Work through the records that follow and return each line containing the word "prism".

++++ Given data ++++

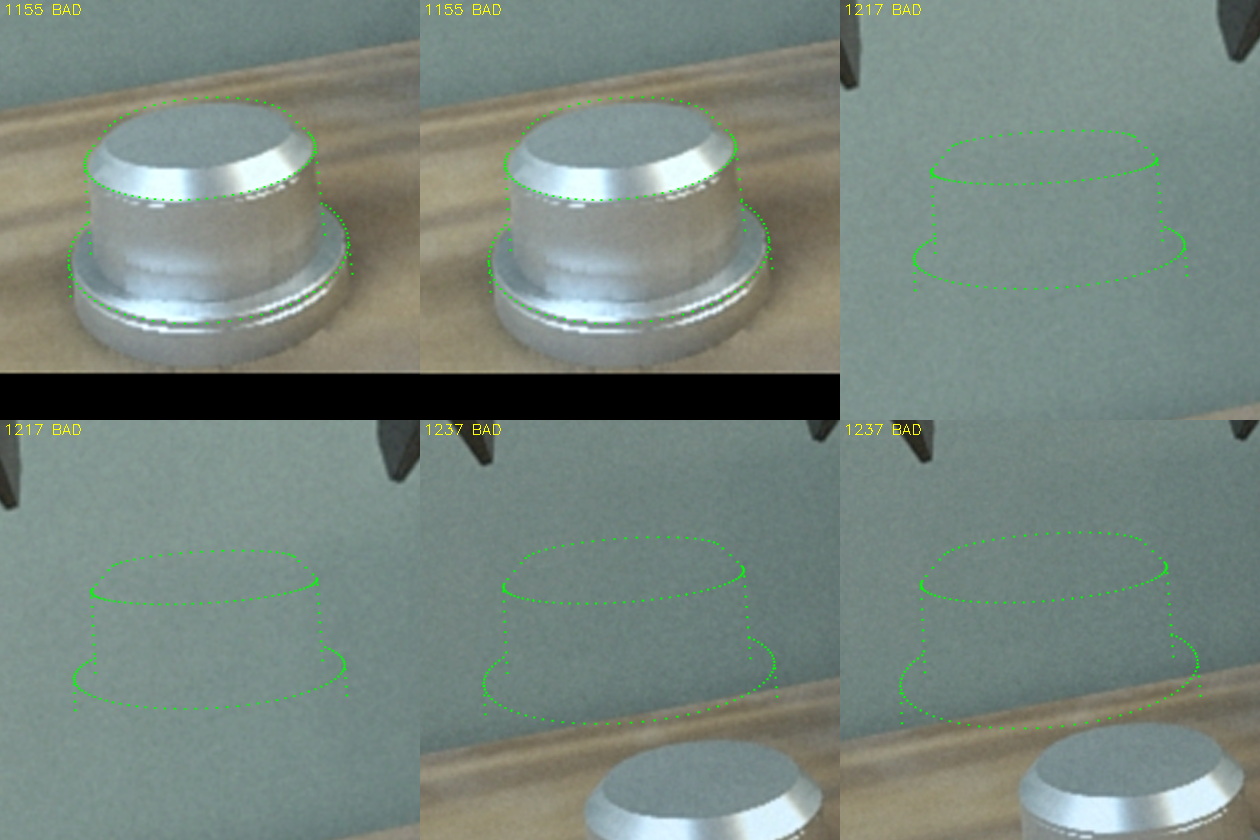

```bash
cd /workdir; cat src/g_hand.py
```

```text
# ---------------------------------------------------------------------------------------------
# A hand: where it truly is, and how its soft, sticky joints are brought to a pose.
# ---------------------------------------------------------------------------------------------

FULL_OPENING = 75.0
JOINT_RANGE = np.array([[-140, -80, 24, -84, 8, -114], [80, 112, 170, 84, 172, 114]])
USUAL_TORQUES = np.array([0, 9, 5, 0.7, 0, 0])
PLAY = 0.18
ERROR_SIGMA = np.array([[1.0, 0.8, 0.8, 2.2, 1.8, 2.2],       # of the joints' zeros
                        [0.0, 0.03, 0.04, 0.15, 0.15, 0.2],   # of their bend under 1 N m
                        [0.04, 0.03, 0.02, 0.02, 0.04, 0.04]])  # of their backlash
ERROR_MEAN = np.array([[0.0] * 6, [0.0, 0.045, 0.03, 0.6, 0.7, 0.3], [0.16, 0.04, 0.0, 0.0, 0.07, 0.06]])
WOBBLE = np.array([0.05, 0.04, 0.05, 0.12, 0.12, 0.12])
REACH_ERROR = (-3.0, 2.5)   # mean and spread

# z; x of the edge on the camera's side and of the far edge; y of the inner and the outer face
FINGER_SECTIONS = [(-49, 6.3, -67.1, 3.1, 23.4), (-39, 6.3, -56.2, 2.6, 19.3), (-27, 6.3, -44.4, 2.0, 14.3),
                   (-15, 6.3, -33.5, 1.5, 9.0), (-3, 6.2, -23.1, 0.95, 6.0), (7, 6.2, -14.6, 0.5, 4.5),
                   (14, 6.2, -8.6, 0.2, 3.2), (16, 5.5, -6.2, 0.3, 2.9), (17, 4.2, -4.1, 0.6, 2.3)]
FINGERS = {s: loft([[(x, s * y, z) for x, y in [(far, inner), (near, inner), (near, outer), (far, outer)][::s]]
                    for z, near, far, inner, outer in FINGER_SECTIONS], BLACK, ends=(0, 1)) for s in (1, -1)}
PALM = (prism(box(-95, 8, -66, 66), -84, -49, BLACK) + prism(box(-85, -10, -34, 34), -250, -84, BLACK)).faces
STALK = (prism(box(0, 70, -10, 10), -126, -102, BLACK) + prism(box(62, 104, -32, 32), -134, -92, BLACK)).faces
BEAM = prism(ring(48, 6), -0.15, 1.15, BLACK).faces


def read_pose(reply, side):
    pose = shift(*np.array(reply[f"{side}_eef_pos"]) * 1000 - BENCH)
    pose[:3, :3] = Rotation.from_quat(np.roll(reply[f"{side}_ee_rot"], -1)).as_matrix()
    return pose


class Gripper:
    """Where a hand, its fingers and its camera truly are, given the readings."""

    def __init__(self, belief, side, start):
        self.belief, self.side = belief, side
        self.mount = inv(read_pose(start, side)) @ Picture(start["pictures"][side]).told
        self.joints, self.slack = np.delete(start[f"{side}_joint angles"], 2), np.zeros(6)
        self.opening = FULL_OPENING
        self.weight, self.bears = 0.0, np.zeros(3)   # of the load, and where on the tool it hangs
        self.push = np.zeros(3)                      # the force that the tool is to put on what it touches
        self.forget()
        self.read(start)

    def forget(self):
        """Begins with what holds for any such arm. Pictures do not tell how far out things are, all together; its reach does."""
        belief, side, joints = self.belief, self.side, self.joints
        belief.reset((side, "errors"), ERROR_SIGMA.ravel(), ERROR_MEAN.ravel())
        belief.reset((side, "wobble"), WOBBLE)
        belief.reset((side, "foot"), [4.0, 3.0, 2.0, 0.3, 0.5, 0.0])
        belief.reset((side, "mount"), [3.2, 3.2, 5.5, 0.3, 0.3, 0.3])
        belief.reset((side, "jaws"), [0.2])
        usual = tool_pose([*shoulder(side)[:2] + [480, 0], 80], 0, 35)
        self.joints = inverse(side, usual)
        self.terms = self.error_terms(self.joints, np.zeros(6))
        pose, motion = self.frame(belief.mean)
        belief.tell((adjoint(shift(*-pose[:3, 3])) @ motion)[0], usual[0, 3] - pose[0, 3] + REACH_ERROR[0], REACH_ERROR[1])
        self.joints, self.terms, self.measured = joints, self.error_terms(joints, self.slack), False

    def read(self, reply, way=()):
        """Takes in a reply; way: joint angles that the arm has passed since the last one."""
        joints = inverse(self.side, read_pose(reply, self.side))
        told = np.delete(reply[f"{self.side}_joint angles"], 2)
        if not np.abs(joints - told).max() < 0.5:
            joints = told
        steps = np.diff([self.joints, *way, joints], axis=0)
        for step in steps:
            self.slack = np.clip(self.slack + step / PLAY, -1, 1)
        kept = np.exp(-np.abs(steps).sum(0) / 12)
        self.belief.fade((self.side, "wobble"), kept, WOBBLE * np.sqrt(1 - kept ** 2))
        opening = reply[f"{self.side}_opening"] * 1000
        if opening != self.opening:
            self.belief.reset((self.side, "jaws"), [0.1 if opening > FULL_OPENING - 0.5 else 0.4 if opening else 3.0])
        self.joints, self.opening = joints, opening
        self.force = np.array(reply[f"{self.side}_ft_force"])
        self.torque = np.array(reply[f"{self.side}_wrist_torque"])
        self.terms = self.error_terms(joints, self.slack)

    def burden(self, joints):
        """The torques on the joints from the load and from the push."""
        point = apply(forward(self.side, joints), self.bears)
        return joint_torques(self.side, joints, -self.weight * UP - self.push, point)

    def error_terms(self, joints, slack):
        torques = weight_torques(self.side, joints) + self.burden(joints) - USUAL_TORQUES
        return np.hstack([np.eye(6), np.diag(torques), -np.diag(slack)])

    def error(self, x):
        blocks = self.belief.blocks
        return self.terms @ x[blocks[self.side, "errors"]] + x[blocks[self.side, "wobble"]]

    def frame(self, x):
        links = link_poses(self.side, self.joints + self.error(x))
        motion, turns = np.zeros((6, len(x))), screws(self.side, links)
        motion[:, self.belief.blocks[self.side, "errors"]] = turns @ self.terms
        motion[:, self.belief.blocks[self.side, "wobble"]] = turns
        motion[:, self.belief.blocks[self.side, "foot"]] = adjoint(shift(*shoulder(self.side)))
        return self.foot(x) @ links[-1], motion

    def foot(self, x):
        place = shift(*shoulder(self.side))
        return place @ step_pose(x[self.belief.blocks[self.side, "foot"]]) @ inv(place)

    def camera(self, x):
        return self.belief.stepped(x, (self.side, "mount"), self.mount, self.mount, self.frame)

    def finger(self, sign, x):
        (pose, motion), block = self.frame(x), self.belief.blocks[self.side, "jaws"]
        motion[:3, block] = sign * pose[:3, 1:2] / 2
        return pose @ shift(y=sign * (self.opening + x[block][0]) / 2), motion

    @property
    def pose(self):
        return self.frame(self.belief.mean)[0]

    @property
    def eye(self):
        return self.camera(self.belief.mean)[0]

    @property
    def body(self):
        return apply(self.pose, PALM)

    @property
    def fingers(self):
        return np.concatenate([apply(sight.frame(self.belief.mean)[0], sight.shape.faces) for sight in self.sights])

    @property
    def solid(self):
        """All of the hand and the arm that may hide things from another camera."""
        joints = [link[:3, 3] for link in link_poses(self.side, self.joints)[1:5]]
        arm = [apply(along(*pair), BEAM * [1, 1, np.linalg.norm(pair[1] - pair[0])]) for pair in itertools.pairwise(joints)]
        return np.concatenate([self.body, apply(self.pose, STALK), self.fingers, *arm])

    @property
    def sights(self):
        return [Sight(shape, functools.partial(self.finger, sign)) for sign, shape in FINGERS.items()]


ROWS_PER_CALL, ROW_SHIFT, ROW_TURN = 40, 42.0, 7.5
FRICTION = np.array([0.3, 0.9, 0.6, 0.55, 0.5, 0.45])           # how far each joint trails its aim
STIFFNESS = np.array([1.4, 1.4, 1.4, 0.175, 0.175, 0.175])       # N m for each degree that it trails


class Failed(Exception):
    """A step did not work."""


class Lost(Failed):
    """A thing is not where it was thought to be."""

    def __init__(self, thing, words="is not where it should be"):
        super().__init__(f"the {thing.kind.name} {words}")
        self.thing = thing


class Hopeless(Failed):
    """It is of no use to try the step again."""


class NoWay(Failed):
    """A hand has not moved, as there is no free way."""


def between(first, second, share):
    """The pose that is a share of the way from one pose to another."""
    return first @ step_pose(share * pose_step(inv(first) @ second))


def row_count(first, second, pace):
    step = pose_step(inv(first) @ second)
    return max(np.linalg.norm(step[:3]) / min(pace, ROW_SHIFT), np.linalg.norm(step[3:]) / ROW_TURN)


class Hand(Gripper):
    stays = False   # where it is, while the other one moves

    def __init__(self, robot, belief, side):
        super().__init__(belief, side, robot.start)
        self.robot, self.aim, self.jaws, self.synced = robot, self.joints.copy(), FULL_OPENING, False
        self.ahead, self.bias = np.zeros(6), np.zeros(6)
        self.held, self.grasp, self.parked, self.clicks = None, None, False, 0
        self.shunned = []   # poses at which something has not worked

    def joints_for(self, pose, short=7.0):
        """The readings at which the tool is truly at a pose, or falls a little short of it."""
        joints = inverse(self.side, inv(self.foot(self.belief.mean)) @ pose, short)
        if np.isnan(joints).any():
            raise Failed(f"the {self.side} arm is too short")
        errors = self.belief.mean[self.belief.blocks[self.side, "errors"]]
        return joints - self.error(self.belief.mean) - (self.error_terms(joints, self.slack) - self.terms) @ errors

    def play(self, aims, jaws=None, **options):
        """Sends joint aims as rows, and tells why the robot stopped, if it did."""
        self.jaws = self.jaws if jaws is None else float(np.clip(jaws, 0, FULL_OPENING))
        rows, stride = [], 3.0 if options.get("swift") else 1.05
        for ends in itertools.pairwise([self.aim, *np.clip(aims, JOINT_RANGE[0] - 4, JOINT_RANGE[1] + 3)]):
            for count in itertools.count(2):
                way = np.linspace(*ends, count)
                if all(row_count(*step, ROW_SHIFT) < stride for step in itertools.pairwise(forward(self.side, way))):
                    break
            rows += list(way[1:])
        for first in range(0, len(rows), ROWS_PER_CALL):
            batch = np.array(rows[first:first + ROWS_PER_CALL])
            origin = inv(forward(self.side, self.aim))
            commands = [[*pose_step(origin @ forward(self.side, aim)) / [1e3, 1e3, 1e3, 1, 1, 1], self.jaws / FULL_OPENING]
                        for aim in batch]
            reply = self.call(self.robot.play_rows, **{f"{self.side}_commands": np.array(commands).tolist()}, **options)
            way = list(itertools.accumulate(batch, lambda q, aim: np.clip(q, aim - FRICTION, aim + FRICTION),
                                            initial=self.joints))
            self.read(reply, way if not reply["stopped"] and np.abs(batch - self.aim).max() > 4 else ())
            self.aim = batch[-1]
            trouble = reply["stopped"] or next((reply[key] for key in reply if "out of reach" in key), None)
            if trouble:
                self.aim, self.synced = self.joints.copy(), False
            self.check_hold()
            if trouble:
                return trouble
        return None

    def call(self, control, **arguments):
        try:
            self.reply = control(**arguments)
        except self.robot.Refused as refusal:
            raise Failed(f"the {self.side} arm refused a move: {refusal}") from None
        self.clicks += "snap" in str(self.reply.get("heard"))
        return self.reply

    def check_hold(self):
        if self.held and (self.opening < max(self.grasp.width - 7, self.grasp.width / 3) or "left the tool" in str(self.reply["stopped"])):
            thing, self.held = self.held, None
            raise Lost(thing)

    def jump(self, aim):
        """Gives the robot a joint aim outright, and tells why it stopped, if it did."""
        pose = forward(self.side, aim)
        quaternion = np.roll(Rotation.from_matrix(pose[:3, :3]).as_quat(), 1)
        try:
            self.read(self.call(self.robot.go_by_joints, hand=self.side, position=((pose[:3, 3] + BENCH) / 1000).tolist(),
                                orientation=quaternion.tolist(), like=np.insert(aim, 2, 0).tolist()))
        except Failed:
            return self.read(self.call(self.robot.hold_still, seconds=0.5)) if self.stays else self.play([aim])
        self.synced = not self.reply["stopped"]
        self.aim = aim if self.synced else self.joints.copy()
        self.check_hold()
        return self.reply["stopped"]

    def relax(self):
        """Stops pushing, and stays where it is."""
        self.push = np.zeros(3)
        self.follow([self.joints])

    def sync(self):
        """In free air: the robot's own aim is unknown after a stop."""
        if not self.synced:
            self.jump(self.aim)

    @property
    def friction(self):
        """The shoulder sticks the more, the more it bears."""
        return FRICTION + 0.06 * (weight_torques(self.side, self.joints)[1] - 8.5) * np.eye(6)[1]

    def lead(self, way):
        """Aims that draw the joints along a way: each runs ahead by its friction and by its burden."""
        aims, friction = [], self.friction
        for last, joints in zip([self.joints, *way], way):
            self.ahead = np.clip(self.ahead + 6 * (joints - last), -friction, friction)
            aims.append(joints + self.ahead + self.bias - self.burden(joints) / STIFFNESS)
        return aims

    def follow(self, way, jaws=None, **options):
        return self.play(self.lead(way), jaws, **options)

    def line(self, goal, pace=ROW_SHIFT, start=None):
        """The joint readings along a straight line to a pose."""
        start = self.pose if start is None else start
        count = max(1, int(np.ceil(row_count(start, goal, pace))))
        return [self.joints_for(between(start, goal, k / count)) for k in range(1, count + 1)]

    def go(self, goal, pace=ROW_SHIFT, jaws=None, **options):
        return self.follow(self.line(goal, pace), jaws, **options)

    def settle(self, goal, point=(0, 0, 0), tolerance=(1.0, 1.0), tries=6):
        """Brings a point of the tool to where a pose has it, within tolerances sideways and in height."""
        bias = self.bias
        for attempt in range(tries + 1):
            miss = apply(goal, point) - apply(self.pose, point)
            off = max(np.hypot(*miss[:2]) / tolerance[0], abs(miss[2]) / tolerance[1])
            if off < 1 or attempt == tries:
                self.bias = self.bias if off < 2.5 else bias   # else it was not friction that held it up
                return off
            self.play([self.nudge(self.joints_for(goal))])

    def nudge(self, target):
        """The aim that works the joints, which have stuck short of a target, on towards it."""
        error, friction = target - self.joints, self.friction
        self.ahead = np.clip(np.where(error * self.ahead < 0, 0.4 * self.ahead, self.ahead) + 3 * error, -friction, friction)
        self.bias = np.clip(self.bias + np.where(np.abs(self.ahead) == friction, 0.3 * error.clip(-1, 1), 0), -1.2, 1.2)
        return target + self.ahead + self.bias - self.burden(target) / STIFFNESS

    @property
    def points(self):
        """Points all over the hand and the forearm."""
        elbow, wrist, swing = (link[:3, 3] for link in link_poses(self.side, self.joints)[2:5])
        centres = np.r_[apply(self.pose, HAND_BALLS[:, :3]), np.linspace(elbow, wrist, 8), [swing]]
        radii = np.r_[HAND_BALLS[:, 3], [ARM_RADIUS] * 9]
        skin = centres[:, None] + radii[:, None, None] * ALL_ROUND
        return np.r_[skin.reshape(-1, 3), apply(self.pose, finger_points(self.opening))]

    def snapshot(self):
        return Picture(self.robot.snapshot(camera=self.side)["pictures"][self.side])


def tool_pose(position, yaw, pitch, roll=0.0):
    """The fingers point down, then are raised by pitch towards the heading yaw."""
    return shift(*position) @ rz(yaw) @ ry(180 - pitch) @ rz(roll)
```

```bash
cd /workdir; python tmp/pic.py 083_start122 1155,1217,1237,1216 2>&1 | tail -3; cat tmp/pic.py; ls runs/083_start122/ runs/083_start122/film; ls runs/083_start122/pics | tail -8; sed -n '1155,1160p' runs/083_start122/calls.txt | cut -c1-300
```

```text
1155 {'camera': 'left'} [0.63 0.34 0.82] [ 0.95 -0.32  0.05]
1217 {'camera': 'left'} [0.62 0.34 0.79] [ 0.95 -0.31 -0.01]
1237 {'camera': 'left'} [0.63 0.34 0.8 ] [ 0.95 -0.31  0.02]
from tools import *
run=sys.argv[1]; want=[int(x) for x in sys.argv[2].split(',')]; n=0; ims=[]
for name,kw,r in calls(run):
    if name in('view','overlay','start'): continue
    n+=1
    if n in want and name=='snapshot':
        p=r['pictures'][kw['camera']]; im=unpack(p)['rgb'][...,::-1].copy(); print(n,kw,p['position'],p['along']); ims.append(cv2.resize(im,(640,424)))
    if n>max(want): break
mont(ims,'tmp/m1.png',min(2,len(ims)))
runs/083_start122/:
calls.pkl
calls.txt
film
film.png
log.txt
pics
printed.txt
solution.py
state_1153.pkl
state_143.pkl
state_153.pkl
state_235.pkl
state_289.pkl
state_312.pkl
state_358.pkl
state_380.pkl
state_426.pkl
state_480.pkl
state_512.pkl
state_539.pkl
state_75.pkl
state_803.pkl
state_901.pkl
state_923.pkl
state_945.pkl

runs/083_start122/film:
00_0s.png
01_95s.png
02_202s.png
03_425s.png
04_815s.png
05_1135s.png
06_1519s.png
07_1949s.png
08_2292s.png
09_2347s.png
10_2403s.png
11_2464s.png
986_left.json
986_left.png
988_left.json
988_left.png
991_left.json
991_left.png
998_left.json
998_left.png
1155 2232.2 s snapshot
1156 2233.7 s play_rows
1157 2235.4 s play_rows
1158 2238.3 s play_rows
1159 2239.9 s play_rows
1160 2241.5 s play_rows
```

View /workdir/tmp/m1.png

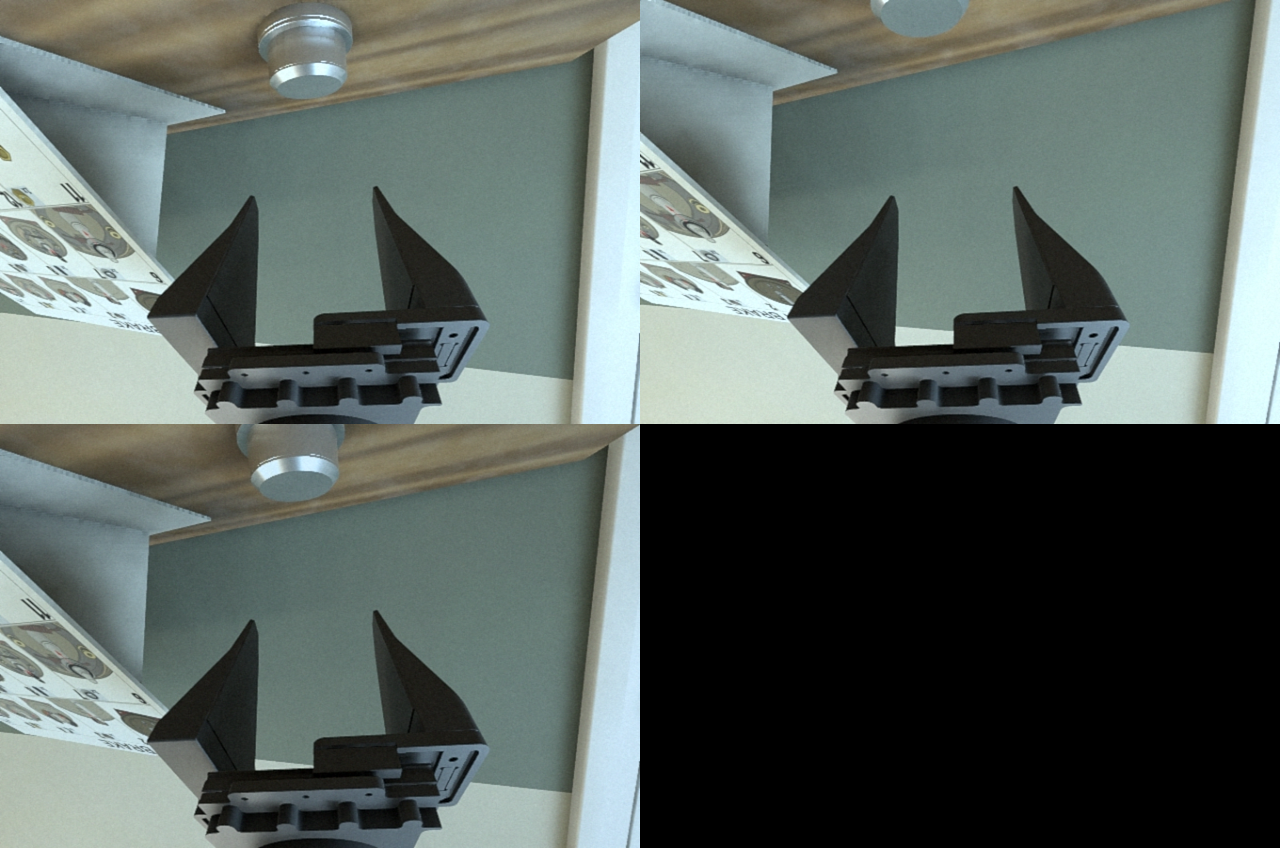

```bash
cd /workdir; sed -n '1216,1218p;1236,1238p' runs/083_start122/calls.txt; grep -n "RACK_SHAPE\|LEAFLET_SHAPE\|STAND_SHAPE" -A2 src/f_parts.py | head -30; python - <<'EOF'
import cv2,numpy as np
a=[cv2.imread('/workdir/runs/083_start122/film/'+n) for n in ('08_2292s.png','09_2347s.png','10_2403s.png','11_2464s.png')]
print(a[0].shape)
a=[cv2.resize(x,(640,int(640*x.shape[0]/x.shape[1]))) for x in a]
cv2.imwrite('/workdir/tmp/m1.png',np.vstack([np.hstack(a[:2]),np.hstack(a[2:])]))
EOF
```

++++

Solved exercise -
PALM = (prism(box(-95, 8, -66, 66), -84, -49, BLACK) + prism(box(-85, -10, -34, 34), -250, -84, BLACK)).faces
STALK = (prism(box(0, 70, -10, 10), -126, -102, BLACK) + prism(box(62, 104, -32, 32), -134, -92, BLACK)).faces
BEAM = prism(ring(48, 6), -0.15, 1.15, BLACK).faces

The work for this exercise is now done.